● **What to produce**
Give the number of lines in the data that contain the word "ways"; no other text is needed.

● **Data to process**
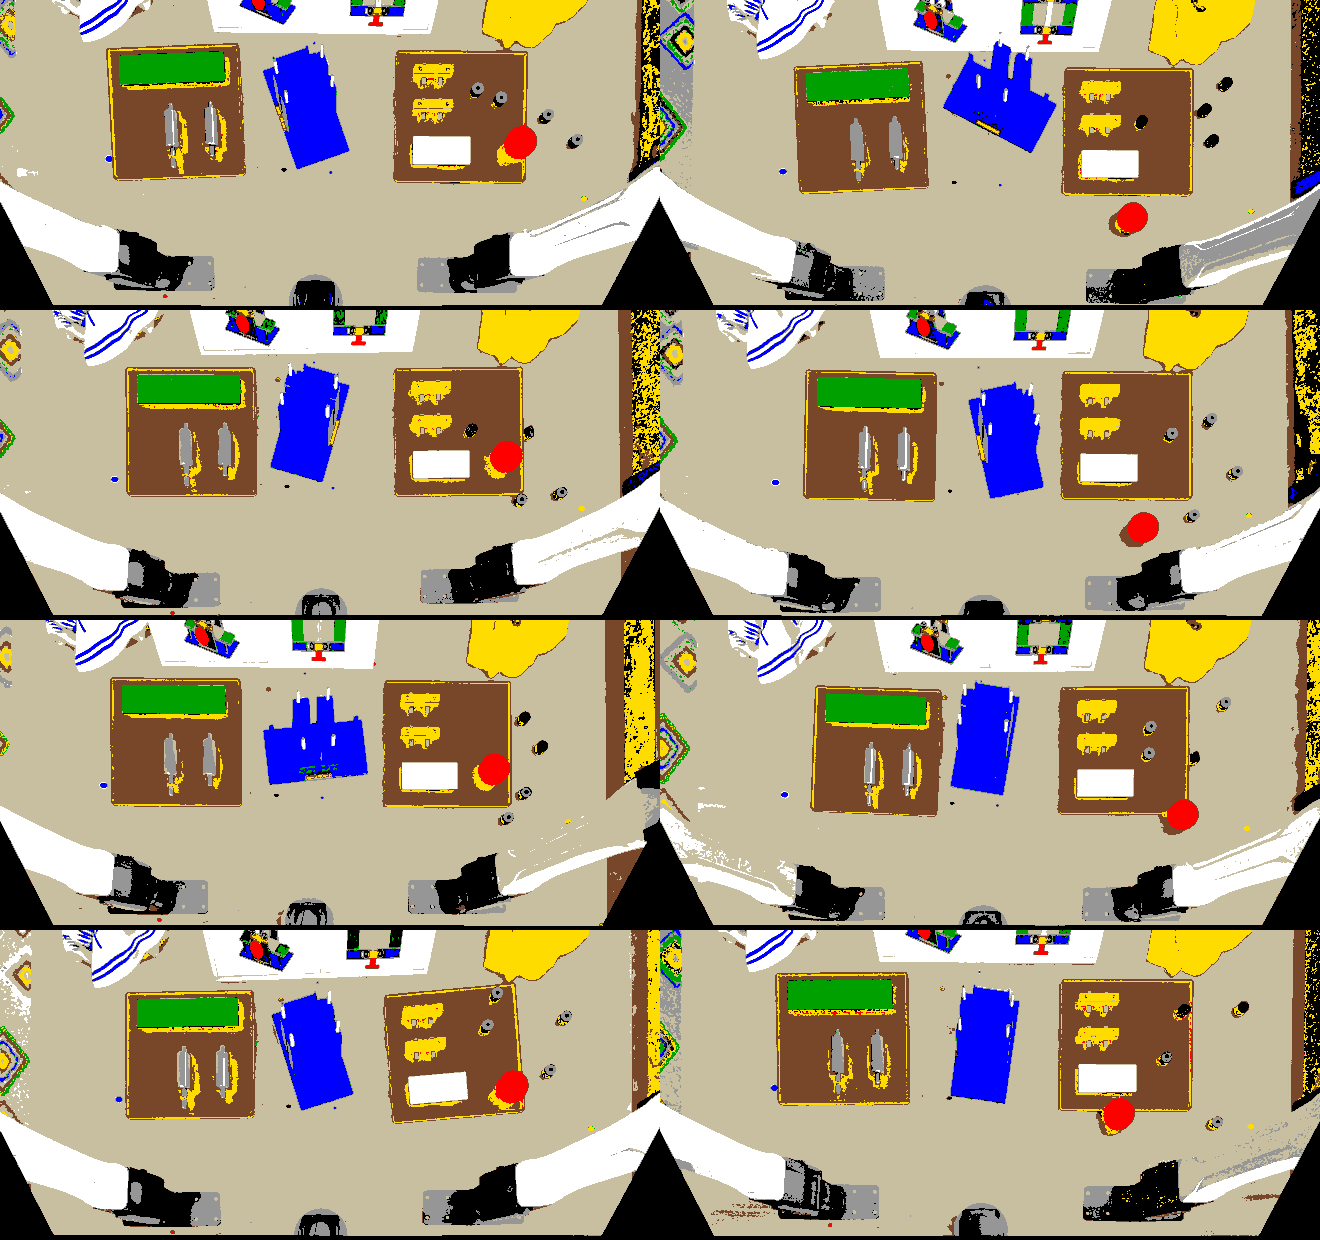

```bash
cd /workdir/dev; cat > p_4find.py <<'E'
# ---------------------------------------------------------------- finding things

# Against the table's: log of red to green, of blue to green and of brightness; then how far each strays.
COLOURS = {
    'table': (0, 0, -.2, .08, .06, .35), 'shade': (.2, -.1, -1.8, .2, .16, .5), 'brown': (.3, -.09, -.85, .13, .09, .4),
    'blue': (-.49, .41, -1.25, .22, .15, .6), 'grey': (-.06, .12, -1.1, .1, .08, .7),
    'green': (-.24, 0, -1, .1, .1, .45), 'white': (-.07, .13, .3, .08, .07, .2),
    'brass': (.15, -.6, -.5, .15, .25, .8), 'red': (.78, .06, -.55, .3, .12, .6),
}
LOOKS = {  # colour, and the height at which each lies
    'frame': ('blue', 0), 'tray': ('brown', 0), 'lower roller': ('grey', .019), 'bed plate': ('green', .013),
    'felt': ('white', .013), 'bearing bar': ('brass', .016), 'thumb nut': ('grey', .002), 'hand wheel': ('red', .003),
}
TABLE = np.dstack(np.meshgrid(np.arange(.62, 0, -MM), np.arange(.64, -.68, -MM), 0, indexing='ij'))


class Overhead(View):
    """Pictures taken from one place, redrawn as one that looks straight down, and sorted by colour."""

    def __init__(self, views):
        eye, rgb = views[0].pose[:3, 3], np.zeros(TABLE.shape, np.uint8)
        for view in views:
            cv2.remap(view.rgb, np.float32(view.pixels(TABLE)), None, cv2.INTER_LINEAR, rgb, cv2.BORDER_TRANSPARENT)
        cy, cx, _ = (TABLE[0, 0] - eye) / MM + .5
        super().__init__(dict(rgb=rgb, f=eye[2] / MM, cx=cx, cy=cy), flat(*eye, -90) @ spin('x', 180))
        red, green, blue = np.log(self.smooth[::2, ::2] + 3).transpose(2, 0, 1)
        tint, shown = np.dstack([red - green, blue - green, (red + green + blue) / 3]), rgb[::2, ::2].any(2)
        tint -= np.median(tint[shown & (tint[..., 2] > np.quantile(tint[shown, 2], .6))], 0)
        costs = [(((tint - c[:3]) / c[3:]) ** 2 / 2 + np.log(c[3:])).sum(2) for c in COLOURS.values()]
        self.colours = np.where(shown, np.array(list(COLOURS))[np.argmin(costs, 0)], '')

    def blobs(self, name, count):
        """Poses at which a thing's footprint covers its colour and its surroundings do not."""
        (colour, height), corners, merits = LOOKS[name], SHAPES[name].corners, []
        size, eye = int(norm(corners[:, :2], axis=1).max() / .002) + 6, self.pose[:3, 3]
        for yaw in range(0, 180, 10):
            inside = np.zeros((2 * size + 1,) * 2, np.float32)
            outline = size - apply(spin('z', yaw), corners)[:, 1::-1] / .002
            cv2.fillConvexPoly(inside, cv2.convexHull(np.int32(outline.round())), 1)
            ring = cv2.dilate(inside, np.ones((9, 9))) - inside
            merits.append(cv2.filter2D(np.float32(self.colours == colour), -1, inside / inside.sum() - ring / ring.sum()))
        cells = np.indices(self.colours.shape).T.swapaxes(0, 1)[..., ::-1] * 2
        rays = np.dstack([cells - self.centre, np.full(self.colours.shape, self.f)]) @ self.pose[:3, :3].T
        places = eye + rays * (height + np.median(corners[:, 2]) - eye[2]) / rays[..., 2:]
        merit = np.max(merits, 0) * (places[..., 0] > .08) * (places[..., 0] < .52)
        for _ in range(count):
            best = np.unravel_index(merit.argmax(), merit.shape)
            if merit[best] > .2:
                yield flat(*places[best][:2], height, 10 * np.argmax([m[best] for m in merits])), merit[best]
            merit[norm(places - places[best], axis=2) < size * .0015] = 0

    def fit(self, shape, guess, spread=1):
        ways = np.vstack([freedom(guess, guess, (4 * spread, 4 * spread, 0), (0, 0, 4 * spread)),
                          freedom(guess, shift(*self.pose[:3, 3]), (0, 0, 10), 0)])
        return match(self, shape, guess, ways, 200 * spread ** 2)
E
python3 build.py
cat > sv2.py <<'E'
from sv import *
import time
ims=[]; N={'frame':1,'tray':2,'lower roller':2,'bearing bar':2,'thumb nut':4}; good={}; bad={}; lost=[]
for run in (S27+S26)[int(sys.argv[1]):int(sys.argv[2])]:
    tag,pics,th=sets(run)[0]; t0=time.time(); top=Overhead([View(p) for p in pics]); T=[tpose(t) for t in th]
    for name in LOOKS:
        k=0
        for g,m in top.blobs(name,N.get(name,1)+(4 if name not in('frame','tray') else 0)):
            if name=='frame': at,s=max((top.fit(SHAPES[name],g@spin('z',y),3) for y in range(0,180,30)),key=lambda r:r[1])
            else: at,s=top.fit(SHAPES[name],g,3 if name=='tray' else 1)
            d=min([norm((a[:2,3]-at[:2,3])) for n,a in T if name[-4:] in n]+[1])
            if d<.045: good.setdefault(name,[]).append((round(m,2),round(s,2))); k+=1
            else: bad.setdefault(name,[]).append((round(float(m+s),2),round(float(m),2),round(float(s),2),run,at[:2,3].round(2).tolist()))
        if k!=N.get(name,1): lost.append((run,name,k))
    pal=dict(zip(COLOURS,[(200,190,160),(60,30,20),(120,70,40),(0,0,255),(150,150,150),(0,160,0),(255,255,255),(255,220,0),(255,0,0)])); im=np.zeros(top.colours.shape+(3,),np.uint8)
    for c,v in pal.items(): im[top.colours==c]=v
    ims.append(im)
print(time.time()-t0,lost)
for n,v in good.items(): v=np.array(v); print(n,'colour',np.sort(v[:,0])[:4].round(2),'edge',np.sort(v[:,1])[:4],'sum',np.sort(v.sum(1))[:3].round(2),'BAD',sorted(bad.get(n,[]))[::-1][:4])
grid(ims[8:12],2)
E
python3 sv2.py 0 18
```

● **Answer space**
2